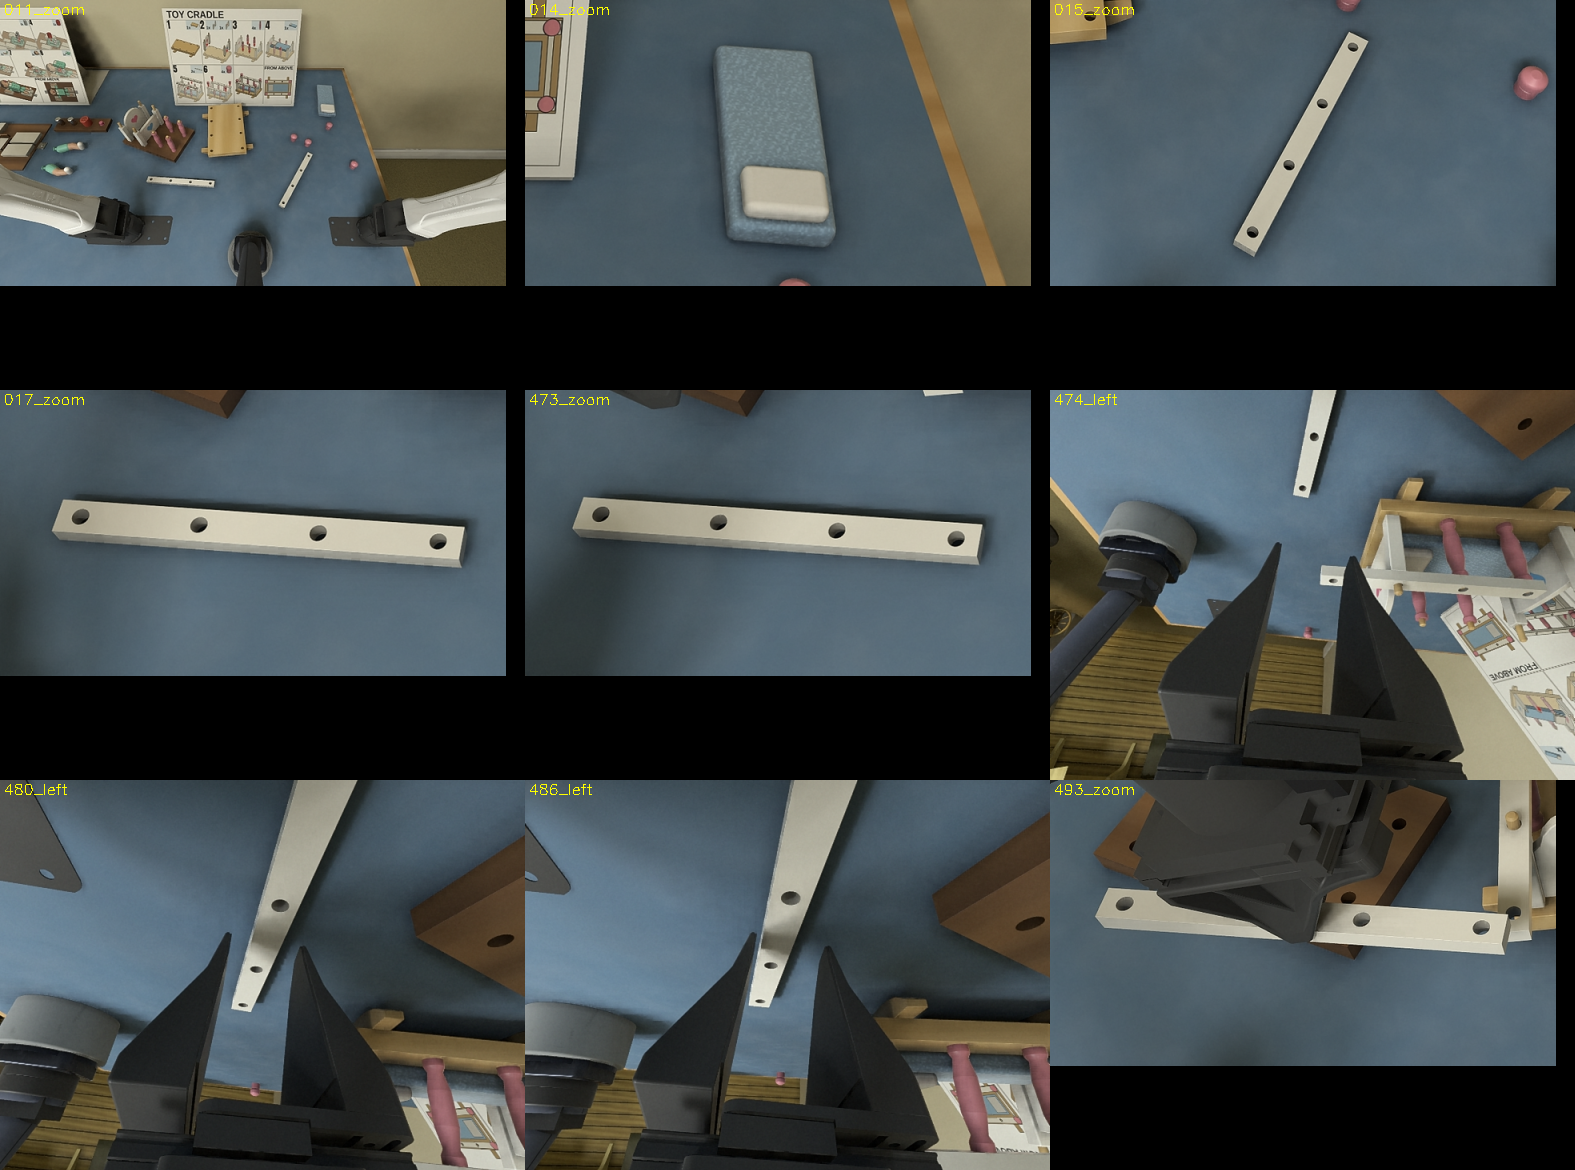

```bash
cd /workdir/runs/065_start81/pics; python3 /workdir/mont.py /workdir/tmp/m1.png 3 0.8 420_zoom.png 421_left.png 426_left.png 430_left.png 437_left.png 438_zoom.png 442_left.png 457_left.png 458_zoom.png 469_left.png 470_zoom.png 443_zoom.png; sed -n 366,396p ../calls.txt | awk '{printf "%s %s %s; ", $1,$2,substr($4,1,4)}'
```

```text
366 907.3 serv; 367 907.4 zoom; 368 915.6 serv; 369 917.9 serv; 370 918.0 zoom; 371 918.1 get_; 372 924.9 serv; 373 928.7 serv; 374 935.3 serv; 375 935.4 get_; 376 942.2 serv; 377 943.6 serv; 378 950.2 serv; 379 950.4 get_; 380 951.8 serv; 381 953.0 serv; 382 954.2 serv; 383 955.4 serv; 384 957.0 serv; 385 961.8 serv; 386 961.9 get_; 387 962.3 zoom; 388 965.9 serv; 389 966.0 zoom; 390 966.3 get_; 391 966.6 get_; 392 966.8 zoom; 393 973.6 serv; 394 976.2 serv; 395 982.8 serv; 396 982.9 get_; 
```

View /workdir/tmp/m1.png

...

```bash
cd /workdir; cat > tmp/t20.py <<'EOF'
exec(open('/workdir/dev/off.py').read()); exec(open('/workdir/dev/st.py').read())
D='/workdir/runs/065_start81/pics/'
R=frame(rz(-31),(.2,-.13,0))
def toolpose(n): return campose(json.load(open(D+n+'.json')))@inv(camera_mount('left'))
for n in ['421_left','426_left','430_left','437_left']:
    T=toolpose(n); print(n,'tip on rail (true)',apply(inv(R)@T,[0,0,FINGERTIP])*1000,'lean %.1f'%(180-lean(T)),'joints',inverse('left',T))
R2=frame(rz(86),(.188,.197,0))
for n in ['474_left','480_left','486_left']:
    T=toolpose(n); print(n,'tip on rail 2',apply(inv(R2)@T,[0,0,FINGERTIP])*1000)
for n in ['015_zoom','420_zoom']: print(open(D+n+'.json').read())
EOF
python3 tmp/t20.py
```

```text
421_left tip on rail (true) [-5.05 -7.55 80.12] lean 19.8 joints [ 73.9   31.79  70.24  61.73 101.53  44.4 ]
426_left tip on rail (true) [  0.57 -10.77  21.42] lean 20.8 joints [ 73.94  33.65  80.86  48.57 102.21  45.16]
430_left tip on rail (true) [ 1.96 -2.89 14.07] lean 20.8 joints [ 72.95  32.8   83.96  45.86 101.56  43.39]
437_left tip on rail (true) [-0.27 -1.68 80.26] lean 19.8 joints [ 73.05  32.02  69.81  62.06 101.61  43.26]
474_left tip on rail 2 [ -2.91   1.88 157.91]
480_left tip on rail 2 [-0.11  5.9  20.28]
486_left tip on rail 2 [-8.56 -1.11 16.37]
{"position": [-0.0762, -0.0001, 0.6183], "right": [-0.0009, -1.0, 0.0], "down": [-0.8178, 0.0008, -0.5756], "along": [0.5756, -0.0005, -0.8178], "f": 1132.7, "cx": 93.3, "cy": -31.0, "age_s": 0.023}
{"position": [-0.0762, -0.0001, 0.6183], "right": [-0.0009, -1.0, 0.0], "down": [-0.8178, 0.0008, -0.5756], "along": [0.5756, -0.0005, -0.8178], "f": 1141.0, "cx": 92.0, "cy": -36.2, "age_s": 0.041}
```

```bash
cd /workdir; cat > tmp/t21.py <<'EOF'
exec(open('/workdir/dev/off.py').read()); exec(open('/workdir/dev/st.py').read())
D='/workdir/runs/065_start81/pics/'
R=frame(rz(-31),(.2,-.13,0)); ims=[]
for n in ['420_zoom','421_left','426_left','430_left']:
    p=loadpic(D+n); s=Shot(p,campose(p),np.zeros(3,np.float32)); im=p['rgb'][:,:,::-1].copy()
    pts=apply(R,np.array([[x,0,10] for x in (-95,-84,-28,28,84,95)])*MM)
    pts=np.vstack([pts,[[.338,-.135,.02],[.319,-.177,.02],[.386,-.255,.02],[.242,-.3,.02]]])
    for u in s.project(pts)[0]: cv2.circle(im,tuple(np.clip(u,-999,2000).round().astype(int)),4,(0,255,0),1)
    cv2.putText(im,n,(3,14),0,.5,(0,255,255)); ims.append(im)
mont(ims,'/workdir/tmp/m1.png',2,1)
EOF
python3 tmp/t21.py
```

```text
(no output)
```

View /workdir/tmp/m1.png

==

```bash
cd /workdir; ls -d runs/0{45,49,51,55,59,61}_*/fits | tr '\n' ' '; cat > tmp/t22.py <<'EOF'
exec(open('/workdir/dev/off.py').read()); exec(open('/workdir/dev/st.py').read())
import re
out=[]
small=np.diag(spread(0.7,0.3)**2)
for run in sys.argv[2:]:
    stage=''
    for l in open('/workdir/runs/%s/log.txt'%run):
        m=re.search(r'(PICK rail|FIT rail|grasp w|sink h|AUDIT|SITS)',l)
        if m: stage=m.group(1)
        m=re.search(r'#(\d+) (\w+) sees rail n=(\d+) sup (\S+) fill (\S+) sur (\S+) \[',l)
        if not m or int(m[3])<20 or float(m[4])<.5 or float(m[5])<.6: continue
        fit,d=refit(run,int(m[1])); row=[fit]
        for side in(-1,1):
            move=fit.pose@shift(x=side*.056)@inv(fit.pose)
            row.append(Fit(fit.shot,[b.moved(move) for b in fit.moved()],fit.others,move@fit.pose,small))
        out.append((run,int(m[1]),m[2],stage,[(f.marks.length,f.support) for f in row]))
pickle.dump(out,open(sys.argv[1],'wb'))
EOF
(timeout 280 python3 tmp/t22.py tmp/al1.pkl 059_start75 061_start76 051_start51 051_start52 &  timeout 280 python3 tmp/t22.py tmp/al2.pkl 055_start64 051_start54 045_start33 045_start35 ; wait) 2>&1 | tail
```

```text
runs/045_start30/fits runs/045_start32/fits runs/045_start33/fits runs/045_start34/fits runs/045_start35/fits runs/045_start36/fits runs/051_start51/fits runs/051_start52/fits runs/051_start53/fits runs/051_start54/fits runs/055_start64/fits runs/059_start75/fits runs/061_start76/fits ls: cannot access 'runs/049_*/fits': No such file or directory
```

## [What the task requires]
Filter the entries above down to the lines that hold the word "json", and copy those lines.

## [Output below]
def toolpose(n): return campose(json.load(open(D+n+'.json')))@inv(camera_mount('left'))
for n in ['015_zoom','420_zoom']: print(open(D+n+'.json').read())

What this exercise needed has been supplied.